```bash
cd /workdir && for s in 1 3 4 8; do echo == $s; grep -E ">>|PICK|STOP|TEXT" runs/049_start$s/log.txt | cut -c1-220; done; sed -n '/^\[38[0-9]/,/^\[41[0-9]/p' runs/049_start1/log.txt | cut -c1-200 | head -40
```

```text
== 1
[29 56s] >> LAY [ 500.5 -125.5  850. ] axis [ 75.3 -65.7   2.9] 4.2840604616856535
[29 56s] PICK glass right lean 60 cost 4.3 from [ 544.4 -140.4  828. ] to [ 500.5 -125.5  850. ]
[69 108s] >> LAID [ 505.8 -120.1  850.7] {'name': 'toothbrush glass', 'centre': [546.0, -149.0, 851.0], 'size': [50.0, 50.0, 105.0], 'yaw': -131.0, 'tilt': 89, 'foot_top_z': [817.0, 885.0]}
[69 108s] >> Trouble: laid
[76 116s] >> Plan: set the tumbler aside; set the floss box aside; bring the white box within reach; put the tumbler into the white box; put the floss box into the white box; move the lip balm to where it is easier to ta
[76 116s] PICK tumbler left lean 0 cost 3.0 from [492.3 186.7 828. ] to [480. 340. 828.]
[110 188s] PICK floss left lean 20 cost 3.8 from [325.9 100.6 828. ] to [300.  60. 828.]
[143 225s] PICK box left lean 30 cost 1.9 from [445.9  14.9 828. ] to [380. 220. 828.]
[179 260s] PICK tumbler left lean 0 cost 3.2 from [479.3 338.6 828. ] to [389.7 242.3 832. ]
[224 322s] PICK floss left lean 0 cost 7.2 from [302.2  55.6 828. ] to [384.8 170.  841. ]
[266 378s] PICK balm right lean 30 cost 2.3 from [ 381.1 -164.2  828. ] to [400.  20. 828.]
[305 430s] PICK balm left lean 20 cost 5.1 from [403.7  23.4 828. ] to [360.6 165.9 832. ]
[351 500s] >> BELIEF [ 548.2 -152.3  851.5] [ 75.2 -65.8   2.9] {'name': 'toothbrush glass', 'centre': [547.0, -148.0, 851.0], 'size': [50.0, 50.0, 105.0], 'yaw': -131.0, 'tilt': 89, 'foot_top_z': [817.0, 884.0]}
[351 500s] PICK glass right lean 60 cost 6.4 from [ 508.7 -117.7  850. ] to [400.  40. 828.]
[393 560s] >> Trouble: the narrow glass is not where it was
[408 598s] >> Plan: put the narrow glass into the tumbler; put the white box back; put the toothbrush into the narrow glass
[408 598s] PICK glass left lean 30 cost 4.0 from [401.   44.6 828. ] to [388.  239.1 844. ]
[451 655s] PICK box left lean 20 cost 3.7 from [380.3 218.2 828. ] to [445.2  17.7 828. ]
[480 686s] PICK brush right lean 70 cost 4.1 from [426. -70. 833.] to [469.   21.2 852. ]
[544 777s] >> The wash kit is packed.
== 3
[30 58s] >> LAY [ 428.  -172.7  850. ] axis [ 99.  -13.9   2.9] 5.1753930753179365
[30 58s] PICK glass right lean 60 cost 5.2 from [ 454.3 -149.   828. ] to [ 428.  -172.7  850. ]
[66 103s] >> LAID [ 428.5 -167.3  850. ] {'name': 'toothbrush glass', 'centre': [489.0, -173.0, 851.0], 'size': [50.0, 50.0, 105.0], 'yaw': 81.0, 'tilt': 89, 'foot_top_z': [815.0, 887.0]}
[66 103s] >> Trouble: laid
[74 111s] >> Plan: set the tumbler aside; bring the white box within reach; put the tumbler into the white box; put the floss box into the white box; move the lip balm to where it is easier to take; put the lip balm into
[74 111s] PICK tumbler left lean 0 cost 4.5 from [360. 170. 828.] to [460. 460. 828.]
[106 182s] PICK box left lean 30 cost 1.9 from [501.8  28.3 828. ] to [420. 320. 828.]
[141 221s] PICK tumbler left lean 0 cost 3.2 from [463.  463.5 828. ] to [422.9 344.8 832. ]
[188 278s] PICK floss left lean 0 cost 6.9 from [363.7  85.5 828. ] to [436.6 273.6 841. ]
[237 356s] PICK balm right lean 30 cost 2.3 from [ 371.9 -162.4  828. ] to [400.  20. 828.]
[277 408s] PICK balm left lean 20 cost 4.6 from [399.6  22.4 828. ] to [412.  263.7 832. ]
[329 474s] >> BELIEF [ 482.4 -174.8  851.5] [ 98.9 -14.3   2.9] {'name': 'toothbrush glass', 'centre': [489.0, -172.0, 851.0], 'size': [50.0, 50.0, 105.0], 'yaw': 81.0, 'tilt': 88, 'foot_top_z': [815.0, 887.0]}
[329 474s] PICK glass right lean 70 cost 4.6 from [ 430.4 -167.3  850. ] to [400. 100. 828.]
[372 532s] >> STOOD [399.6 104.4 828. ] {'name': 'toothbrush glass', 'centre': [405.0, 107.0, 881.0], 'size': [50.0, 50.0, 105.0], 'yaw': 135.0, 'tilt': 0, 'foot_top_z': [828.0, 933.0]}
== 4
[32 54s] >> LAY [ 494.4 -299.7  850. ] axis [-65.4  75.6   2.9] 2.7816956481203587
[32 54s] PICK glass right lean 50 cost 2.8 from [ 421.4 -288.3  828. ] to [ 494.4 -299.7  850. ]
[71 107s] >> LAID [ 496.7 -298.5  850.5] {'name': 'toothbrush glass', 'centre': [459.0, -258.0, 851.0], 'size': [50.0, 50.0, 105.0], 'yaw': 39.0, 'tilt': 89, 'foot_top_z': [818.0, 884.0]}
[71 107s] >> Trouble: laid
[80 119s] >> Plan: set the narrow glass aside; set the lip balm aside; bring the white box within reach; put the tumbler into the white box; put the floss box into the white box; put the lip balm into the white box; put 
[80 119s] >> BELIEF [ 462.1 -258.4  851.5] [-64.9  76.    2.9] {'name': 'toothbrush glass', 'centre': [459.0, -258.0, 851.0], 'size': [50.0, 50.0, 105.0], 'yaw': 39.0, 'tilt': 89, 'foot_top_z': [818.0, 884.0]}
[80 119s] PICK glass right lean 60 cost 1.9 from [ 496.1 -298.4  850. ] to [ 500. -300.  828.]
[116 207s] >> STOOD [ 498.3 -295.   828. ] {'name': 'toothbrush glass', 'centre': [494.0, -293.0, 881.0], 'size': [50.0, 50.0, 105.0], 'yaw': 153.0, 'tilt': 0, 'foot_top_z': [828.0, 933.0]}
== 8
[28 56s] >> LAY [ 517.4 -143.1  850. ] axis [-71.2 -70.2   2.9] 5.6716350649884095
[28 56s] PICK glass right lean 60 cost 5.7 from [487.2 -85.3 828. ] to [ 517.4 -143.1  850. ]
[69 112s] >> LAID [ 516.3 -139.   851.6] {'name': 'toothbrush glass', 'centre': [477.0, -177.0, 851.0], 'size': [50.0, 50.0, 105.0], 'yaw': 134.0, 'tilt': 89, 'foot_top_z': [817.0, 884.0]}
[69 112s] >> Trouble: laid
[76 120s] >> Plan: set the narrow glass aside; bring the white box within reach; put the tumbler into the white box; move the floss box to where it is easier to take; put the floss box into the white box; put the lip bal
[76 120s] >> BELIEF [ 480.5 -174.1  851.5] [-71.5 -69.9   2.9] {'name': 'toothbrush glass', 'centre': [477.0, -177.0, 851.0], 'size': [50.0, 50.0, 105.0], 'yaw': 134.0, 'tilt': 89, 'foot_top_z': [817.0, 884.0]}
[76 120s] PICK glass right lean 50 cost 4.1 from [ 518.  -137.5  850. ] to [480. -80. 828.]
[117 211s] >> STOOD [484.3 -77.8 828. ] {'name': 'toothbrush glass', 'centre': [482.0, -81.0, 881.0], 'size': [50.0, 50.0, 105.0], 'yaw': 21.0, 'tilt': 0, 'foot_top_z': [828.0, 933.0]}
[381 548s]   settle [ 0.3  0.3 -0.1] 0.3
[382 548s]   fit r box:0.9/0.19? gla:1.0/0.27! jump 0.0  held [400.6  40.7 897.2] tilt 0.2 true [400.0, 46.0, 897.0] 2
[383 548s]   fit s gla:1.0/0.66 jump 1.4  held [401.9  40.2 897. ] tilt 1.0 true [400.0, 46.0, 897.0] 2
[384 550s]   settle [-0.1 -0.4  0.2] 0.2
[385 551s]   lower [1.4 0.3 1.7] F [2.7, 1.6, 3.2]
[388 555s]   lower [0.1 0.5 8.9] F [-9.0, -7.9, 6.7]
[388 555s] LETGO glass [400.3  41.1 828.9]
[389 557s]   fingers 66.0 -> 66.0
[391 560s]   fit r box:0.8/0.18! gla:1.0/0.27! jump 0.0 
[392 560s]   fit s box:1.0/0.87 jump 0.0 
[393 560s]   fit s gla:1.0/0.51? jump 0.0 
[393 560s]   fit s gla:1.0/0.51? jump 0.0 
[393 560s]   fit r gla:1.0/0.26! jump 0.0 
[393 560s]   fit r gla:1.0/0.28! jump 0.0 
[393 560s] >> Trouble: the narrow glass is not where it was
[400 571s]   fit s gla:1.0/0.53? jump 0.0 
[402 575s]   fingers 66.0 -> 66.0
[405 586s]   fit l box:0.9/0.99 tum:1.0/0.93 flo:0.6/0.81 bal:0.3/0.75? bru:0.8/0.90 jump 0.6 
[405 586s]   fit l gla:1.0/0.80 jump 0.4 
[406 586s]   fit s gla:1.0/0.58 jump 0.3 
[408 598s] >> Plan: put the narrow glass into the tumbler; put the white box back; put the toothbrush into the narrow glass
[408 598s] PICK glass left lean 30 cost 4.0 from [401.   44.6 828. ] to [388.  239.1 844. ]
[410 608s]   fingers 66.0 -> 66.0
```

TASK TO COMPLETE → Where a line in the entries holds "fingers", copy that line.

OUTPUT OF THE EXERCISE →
[389 557s]   fingers 66.0 -> 66.0
[402 575s]   fingers 66.0 -> 66.0
[410 608s]   fingers 66.0 -> 66.0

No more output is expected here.